You're Your agents are writing TypeScript everywhere: your app, your API, your tests. Then they hit your ClickHouse® data layer and it's a different language. Custom DSL files they can't parse, a separate CLI, no autocomplete, no type checking.

We built the Tinybird TypeScript SDK so your data infrastructure is TypeScript too. This post goes under the hood: the type system design, phantom types, branded symbols, and the trick that makes it work without a build step.

Tinybird in 60 seconds

Tinybird is managed analytics infrastructure built on top of Open Source ClickHouse. Companies like Vercel, Canva, and Resend use it to ship real-time analytics at scale: throughput, latency, and reliability are table stakes for the platform.

You define datasources (tables), write SQL pipes (transformations and queries), and publish endpoints (REST APIs). Ingestion happens via the Events API, Kafka, S3, or batch imports, at any scale.

The SDK isn't about scale. Scale is what Tinybird already does. The SDK is about developer and agent experience, letting you and your AI coding tools build with your TypeScript stack in the workflow you're used to: local development, preview environments, production deployments.

Config files in a custom DSL are opaque to agents. TypeScript isn't.

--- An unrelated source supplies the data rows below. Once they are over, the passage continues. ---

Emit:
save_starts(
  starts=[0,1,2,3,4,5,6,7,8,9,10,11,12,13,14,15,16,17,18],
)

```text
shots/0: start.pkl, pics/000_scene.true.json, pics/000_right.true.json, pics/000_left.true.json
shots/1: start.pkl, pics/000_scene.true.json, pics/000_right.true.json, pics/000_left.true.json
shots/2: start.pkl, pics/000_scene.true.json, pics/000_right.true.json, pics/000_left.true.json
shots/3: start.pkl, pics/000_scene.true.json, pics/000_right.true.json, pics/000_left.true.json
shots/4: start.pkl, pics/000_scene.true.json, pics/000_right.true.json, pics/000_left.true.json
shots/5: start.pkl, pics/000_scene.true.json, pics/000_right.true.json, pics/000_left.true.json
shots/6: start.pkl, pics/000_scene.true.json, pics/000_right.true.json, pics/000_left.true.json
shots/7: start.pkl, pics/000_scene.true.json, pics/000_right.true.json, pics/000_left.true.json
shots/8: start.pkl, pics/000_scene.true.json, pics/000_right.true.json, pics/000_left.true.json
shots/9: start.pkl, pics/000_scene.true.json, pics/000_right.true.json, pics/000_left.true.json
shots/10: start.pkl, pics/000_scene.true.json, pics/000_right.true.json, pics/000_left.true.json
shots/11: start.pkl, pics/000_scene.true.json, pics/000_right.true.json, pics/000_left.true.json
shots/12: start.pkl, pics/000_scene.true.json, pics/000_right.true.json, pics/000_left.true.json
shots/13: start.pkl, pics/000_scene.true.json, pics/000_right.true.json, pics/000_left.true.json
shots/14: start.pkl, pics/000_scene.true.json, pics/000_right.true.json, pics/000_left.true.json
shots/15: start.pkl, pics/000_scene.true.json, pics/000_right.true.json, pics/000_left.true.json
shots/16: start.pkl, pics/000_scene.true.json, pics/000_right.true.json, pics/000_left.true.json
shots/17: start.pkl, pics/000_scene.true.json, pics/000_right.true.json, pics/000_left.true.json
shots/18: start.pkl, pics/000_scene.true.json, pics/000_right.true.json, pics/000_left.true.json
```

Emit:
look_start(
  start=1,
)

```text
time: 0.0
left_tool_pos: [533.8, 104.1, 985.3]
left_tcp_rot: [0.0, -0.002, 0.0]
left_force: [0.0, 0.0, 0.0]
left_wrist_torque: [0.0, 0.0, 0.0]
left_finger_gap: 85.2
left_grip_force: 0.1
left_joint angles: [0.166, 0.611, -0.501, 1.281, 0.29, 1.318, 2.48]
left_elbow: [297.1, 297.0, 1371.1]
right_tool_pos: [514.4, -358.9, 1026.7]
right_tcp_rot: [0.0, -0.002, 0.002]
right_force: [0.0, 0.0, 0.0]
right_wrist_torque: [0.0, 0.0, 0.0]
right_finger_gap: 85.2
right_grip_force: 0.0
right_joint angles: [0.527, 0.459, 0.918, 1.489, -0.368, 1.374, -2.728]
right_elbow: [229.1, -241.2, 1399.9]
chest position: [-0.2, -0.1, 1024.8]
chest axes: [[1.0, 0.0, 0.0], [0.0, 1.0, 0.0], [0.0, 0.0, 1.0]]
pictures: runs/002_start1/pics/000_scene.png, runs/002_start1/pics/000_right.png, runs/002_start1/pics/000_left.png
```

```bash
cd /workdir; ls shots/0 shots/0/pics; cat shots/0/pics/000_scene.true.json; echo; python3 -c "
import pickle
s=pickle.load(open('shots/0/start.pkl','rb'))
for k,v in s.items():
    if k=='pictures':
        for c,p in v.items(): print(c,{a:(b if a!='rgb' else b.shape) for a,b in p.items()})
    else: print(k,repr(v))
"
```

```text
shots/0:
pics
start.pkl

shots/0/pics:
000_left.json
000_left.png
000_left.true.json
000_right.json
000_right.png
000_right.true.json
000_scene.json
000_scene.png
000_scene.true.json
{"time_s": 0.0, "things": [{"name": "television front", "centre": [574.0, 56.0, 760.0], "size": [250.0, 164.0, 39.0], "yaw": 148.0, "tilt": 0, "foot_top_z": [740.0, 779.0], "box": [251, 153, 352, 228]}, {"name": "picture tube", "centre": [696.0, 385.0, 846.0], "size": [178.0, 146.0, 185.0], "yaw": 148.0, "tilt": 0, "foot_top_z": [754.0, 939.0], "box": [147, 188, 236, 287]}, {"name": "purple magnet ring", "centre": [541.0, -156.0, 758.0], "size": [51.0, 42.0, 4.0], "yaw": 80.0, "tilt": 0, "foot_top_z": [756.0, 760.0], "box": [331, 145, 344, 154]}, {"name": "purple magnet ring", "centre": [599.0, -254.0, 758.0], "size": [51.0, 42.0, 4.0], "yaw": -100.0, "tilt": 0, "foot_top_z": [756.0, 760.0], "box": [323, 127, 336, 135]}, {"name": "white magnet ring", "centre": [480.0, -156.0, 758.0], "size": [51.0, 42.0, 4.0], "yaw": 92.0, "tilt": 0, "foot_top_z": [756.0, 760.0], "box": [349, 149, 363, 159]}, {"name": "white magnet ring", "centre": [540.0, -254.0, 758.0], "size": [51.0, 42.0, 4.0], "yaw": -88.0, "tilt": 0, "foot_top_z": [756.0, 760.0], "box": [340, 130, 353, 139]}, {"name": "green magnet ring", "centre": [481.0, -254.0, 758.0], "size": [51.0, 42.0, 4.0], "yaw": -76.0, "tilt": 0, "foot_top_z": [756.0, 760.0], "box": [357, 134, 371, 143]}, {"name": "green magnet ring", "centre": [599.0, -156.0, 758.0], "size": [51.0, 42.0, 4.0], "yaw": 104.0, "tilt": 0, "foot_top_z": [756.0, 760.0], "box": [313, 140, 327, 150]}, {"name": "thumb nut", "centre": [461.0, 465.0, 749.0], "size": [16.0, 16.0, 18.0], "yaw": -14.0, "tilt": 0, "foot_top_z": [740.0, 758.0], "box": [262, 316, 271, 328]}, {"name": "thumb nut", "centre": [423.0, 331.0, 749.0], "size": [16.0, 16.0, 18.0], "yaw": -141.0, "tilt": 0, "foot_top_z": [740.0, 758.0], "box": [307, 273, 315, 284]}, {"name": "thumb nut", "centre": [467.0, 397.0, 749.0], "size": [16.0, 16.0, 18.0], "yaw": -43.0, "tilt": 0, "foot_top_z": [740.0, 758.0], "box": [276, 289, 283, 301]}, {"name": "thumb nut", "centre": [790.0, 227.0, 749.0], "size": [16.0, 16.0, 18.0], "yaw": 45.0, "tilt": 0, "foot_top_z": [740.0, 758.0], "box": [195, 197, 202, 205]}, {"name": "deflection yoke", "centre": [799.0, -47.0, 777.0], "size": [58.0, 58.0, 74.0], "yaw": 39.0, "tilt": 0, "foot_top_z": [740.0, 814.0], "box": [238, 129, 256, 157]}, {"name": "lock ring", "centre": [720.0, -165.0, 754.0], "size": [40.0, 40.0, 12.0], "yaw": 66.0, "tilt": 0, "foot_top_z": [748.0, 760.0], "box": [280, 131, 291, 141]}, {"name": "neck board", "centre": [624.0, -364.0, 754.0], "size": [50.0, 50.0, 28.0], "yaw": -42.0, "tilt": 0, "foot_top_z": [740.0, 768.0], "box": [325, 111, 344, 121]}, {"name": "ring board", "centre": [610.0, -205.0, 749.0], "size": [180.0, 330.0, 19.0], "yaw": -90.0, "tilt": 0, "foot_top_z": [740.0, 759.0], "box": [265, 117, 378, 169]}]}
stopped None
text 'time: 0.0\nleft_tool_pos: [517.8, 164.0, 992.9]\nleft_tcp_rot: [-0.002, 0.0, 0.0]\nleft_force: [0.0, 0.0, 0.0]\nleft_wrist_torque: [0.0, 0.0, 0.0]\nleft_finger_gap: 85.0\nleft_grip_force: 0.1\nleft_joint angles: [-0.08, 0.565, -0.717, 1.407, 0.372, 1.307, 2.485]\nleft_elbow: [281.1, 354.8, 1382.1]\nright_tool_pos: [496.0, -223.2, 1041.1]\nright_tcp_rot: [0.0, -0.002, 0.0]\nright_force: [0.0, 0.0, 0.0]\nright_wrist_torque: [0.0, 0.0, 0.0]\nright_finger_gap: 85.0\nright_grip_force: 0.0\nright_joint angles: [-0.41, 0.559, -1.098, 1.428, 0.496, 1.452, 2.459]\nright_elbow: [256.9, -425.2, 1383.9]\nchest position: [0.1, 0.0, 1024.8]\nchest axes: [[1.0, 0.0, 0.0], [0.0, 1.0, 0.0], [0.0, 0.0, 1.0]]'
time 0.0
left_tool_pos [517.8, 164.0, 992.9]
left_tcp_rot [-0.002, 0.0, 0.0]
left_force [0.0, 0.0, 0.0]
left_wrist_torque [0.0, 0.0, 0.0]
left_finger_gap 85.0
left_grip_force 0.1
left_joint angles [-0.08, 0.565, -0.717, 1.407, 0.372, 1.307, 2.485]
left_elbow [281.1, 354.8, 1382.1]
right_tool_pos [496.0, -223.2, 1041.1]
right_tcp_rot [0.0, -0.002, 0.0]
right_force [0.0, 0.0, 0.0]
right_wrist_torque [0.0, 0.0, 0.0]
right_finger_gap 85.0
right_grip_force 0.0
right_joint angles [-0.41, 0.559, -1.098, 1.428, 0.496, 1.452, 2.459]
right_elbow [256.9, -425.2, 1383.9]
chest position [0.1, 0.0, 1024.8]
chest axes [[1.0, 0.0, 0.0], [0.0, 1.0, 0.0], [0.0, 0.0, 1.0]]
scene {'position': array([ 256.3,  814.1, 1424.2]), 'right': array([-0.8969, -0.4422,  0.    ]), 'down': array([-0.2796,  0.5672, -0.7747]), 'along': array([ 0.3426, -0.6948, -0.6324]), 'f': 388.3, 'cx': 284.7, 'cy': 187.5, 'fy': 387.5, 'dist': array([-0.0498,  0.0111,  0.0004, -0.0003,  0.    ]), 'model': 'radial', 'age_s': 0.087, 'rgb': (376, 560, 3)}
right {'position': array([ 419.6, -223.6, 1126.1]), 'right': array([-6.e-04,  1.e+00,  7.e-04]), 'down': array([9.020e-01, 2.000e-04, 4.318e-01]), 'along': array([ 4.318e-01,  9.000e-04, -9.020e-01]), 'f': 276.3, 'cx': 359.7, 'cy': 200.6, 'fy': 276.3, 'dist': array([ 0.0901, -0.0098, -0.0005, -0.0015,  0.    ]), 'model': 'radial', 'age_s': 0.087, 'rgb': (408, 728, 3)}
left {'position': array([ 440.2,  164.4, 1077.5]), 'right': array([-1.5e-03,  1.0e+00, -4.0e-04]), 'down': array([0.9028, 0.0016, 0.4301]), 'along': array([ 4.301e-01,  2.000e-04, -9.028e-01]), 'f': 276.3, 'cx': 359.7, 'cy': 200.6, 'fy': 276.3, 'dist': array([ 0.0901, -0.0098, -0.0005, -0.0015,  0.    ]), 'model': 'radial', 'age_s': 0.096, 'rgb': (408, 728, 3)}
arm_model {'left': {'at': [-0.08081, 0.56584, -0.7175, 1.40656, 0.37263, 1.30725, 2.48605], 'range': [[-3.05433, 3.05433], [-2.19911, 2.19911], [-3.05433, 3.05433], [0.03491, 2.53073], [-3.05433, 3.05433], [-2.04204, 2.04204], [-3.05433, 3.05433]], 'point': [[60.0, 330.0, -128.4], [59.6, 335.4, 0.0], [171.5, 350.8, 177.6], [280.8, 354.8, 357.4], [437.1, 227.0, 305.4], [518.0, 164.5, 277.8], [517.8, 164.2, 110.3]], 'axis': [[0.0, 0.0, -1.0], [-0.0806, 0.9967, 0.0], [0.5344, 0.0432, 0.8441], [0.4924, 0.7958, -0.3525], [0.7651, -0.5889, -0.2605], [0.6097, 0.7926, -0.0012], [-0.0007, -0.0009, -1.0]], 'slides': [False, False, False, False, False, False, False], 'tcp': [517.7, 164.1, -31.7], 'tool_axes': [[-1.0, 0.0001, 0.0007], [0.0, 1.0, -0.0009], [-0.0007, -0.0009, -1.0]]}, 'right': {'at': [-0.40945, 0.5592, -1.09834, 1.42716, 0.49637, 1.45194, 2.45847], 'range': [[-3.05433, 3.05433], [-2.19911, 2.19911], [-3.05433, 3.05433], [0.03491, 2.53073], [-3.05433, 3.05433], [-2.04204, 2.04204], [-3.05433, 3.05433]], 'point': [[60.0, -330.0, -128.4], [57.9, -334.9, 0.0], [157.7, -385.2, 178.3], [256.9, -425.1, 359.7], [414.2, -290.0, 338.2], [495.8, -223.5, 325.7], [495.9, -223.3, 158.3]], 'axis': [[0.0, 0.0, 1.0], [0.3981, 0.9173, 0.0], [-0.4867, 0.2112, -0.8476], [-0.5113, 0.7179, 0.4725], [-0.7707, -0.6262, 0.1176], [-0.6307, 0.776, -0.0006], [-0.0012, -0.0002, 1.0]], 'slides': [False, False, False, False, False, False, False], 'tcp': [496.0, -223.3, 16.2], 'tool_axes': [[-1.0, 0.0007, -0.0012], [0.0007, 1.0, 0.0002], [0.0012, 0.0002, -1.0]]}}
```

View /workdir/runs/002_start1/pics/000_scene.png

In Tinybird you can define this infrastructure using .datasource and .pipe text files with a custom DSL. A datasource file looks like this:

DESCRIPTION >
    Page view tracking data

SCHEMA >
    timestamp DateTime,
    pathname String,
    session_id String,
    country LowCardinality(Nullable(String))

ENGINE MergeTree
ENGINE_SORTING_KEY pathname, timestamp

And a pipe file:

DESCRIPTION >
    Get the most visited pages

NODE aggregated
SQL >
    %
    SELECT pathname, count() AS views
    FROM page_views
    WHERE timestamp >= {{DateTime(start_date)}}
      AND timestamp <= {{DateTime(end_date)}}
    GROUP BY pathname
    ORDER BY views DESC
    LIMIT {{Int32(limit, 10)}}

TYPE endpoint

This works. But these files are invisible to TypeScript. Rename a column, and nothing warns you that your app's ingestion call is now broken.

Why an SDK now?

The Tinybird TypeScript SDK is not a TypeScript interface to Tinybird. There are already ClickHouse TypeScript (and other languages) SDKs, and they just solve part of the problem.

The DX problem

When your data layer is config files and your app is TypeScript, you maintain two parallel systems:

• Separate config files disconnected from your TypeScript codebase
• No type safety between your app and your data layer
• Runtime errors when column names or types change
• Two build systems, two deployment pipelines, two mental models

You write event_type in your ingestion call, but the column is actually event_name. TypeScript doesn't catch this because it doesn't know about your .datasource file. You find out when rows start landing with null values.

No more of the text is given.